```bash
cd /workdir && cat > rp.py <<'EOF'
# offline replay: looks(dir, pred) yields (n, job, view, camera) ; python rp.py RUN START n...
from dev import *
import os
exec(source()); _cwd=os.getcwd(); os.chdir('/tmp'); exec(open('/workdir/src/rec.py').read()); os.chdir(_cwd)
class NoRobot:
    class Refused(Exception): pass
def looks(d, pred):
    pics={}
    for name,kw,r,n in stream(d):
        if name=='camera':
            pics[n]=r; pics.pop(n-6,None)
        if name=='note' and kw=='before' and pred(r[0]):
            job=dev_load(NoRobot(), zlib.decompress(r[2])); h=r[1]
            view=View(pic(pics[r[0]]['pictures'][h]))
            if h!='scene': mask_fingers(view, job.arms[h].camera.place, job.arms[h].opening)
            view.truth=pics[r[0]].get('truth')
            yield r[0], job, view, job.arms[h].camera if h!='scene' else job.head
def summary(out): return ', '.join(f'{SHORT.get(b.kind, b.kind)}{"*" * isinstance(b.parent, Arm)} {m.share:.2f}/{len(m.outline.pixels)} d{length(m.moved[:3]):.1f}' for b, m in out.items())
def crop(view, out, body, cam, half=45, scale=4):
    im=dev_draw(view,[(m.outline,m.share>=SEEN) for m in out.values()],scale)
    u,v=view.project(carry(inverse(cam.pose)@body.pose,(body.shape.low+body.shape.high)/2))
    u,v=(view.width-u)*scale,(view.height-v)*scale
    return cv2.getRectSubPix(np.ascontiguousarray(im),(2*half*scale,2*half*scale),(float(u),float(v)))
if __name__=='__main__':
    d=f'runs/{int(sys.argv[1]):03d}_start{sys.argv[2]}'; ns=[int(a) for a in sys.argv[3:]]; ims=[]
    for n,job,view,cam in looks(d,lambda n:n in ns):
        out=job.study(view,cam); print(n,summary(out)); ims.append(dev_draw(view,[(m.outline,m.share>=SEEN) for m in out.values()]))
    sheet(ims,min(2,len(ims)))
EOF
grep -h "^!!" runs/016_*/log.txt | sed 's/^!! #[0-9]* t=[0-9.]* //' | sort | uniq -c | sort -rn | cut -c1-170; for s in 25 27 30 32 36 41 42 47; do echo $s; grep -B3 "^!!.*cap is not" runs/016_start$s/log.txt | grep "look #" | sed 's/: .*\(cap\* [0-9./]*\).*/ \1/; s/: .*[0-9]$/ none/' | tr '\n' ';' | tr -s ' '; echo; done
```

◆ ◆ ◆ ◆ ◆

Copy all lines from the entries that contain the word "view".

# offline replay: looks(dir, pred) yields (n, job, view, camera) ; python rp.py RUN START n...
            view=View(pic(pics[r[0]]['pictures'][h]))
            if h!='scene': mask_fingers(view, job.arms[h].camera.place, job.arms[h].opening)
            view.truth=pics[r[0]].get('truth')
            yield r[0], job, view, job.arms[h].camera if h!='scene' else job.head
def crop(view, out, body, cam, half=45, scale=4):
    im=dev_draw(view,[(m.outline,m.share>=SEEN) for m in out.values()],scale)
    u,v=view.project(carry(inverse(cam.pose)@body.pose,(body.shape.low+body.shape.high)/2))
    u,v=(view.width-u)*scale,(view.height-v)*scale
    for n,job,view,cam in looks(d,lambda n:n in ns):
        out=job.study(view,cam); print(n,summary(out)); ims.append(dev_draw(view,[(m.outline,m.share>=SEEN) for m in out.values()]))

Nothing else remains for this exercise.